Furthermore, the sensors that are closer to the point of attack will observe such a
change earlier than those sensors that are further away from the point of attack. Hence by
investigating the times when the sensors observe changes, one can gain valuable information
about the point of attack. In the proposed project, we will design and implement various
detection schemes. Using the proposed test-bed, we will study various trade-offs among
detection delay, false alarm, implementation complexity, and communication overhead,
with the goal of identifying schemes that have good performance and are amenable to
implementation.
The fourth activity focuses on real-time human-in-the-loop control algorithms for
supporting multiple unmanned platforms via a single human operator. Specifically, this
activity will investigate how a single human operator can control a network of different
types of autonomous platforms, such as UGVs and UAVs, to execute a specific task or
mission.
The fifth activity involves research into topics such as securing firmware from
counterfeiting. Typically, firmware can be protected using a security built-in
microprocessor, which is usually more expensive, or using a cryptographic
authentication IC, also referred as security co-processor. The proposed test-bed will
incorporate both types of configuration to evaluate and compare their security
performance.
Conclusion I
This work enable state-of-the-art research into the physical security of networks of
autonomous systems. Specifically, this project will help foster new research into identifying
and mitigating attacks on autonomous platforms (UGVs, UAVs) that were designed to
exploit security weaknesses in logical systems such as software or cryptographic protocols in
order to gain access to the unauthorized information, disable the functions of the sensors
as well as extract information from the sensors and actuators of an autonomous system,
and inject false information into an automotive autonomous system in order to redirect its
path and behavior.
Since many autonomous systems obtain their external information via wireless
transmissions, either from a command-and-control center or from another autonomous
system, this presents a possible vulnerability for attack from an external entity.

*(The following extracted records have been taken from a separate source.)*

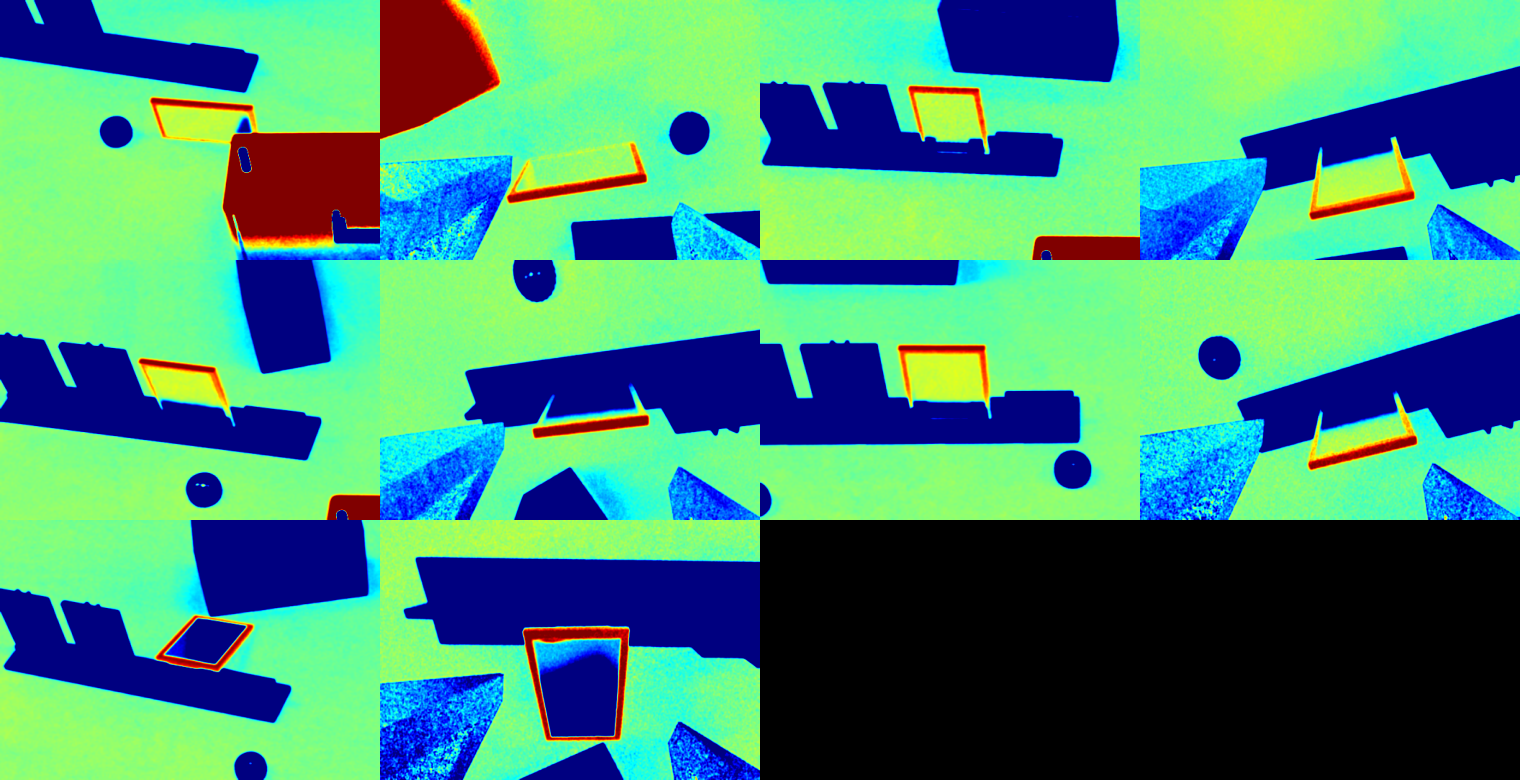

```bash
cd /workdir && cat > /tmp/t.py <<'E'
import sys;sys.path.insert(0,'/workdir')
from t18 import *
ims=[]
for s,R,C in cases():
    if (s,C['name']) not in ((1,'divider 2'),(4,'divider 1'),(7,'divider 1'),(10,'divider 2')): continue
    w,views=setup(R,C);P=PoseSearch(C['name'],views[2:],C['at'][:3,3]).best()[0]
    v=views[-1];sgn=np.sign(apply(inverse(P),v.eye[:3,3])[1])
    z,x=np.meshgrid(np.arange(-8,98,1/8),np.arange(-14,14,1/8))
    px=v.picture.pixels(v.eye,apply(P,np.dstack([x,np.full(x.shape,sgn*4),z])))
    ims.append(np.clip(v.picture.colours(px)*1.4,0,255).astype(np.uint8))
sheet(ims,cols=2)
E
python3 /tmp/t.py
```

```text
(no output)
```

Moreover, given the dependency of most autonomous systems on embedded processors and
sensor systems located throughout a platform, this proposed project will help enable research
into identifying various forms of embedded processor hardware and firmware attacks, as
well as provide a resource for assessing the effectiveness of new approaches to harden these
embedded processors.
Conclusion II
With the current research efforts being pursued in the area of security for autonomous
systems, almost all activities are focused on attacks and vulnerabilities that take place
at the network layer and above.
Conversely, research efforts into securing the lower layers of these systems have been rather
minimal and remain to be extensively explored, such as attacks on chips, tampering,
reverse engineering, anti-counterfeiting, and information leakage. Thus, given the high
level of dependency that these systems possess with respect to the physical
environment around them, such as sensory information, microcontrollers, and control
data between different platforms, and coupling with these vulnerabilities the exponential
growth in the area of complex networks of autonomous platforms, research into
physical security of networks of autonomous systems has the potential to be transformative
and very high impact given our growing reliance on this technology. Moreover, these issues
and their potential solutions lie at the boundaries of embedded processing, physical security,
robotics, and wireless communications.
Research work developed evaluation methods for assessing the security of networks of
autonomous systems.
It is necessary to underline that this is the first work that attempts to assess autonomous
system security for networks of both unmanned ground vehicles and unmanned aerial
vehicles. However, in order to achieve these goals, specialized equipment is needed to
accurately assess and evaluate these systems.